Un ladrido lejano, repetido varias veces, hizo sonreír a Tonet. ¿Qué tal? Su vieja compañera podría tardar, pero nada se le escapaba.
La perra seguía ladrando lejos, muy lejos, con expresión desesperada, pero sin aproximarse. El Cubano silbó.
— Aquí, Centella, aquí!
Comenzó a oírse su chapoteo cada vez más próximo. Se acercaba tronchando cañas, abatiendo hierbas, con gran estrépito de agua removida. Por fin apareció con un objeto en la boca, nadando penosamente.

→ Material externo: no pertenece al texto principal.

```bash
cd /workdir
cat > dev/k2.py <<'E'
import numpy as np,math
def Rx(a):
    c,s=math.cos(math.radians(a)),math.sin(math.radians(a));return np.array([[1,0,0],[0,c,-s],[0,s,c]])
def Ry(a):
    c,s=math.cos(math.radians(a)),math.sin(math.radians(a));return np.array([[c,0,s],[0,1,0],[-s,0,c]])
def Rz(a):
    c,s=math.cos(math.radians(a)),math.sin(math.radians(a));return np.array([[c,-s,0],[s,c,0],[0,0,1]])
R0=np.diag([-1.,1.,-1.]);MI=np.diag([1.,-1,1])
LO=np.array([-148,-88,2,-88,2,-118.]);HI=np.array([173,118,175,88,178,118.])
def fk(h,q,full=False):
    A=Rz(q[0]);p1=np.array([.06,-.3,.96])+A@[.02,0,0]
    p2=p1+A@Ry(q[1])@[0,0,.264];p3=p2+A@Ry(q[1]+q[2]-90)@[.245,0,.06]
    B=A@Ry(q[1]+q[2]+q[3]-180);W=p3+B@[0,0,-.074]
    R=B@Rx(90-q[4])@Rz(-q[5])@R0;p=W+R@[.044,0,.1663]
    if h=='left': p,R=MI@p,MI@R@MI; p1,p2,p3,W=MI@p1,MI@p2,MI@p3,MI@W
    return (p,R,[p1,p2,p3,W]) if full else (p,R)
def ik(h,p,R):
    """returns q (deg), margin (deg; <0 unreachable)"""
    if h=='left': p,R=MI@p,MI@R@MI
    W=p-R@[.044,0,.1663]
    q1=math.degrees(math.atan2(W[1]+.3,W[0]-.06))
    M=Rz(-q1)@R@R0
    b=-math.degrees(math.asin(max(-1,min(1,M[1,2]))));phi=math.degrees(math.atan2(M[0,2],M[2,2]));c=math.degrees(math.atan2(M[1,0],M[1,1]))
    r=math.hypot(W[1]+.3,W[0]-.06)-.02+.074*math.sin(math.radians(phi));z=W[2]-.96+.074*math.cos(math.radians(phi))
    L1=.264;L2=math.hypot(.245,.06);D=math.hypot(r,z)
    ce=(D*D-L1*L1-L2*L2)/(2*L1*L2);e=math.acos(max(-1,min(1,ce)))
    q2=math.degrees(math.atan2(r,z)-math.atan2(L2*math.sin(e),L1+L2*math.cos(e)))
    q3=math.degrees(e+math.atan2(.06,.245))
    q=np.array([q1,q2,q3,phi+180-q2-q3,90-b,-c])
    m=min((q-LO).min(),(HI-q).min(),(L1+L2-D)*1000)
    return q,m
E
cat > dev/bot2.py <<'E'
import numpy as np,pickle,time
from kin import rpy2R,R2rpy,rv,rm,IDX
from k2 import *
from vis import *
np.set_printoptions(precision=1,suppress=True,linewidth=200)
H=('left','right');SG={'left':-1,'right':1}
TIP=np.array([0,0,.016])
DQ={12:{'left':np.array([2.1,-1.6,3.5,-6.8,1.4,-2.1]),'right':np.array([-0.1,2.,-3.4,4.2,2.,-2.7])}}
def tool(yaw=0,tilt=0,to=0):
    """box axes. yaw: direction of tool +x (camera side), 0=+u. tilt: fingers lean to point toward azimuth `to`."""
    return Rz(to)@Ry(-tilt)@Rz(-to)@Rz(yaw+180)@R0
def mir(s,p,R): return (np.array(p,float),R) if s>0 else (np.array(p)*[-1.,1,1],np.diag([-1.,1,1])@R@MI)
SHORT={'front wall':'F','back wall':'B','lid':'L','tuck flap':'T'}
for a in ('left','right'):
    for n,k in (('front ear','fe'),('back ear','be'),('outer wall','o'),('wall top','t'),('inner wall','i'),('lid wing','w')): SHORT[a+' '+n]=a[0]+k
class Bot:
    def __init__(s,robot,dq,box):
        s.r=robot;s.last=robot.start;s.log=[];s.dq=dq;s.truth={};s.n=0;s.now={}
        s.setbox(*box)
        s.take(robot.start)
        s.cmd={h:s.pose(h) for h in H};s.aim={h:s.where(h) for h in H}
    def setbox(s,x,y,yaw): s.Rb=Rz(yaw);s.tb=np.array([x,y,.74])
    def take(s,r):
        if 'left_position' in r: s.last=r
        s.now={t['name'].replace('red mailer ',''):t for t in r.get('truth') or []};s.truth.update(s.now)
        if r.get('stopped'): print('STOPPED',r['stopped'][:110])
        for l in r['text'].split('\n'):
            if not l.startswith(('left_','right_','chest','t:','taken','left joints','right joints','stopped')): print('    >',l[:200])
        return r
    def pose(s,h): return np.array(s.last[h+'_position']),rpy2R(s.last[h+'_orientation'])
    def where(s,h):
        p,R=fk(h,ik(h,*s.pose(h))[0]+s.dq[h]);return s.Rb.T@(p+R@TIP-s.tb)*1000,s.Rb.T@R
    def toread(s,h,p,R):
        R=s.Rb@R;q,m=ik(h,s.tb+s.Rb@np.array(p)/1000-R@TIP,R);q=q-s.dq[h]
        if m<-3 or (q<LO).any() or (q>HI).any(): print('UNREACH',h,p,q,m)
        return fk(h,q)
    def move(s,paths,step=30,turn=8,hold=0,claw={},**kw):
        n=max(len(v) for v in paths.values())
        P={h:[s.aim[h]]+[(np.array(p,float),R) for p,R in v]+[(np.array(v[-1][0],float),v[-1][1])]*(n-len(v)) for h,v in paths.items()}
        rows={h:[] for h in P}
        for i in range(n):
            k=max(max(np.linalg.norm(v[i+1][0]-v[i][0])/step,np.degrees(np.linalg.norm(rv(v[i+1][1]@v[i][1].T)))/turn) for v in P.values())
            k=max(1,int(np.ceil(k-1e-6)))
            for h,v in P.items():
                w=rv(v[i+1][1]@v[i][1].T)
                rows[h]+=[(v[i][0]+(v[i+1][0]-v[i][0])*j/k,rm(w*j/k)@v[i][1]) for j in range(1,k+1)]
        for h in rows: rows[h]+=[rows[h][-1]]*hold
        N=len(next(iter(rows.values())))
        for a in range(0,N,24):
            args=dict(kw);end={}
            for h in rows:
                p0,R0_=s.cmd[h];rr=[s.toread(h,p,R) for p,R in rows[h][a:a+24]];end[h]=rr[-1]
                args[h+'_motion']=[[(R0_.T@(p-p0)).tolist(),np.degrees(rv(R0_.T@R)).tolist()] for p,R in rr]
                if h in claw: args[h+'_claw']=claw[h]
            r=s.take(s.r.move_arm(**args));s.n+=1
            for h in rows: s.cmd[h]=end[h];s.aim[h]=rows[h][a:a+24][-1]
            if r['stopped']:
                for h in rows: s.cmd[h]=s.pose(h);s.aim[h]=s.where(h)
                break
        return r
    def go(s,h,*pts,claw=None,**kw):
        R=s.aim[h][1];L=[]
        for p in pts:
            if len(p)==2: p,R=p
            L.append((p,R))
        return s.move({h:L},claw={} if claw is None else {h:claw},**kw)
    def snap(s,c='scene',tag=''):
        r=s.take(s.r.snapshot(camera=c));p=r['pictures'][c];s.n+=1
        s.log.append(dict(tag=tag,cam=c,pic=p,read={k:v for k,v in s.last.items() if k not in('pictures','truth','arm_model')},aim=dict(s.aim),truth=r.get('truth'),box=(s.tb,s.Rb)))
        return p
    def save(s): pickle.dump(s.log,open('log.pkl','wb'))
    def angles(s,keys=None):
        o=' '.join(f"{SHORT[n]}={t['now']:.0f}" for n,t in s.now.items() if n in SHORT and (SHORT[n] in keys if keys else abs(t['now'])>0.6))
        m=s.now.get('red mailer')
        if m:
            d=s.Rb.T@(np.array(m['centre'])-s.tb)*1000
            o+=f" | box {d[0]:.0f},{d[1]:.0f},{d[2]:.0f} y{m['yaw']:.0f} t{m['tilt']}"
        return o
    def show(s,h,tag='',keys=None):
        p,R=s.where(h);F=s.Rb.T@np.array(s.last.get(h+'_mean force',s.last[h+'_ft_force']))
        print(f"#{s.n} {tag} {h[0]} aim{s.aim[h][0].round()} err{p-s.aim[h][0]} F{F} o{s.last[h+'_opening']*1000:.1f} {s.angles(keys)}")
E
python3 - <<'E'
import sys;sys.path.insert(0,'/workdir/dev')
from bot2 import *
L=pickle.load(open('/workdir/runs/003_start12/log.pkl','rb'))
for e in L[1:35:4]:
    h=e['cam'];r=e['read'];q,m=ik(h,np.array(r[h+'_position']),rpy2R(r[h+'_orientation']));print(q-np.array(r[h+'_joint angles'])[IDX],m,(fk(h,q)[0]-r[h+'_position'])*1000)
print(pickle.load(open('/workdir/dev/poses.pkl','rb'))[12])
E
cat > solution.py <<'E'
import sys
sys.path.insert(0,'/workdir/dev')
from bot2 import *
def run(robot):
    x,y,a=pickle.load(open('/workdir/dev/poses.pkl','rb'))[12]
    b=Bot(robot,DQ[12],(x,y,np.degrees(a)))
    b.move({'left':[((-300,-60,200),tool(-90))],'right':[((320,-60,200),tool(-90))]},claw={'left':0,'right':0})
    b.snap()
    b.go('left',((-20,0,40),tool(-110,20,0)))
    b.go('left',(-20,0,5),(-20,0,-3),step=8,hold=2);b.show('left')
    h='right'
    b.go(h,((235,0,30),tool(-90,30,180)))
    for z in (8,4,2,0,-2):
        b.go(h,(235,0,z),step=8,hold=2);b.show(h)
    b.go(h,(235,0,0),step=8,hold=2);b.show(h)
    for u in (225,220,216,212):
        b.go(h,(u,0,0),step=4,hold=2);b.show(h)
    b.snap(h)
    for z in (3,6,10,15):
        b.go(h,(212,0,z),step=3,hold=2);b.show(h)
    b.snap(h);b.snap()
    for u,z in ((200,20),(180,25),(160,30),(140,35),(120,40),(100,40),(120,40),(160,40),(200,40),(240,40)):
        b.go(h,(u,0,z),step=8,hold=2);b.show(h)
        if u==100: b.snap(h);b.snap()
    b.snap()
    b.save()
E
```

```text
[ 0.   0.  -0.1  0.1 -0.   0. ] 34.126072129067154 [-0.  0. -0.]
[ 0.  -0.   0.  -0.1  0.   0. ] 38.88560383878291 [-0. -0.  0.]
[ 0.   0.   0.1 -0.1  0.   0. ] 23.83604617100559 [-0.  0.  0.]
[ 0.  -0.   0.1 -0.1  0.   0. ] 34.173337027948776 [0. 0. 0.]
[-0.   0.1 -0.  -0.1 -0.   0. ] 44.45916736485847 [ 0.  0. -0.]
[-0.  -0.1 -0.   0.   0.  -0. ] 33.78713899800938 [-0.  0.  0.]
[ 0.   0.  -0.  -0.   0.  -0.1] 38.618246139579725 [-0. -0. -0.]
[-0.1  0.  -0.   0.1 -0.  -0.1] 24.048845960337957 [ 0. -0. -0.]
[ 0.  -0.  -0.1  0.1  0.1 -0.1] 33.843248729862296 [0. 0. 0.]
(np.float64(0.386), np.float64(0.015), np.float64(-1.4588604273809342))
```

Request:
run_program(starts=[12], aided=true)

— Aquí Centella, aquí. —seguía gritando Tonet.
Pasó junto a la barca del abuelo, y el cazador se llevó la mano a los ojos como si le hiriese un relámpago.
— Mare de Déu! —gimió aterrado, mientras la escopeta se le iba de las manos.
Tonet se irguió, con la mirada loca, estremecido de pies a cabeza, como si el aire faltase de pronto en sus pulmones. Vio junto a la borda de su barca un lío de trapos, y en él algo lívido y gelatinoso erizado de sanguijuelas: una cabecita hinchada, deforme, negruzca, con las cuencas vacías y colgando de una de ellas el globo de un ojo; todo tan repugnante, tan hediondo, que parecía entenebrecer repentinamente el agua y el espacio, haciendo que en pleno sol cayese la noche sobre el lago.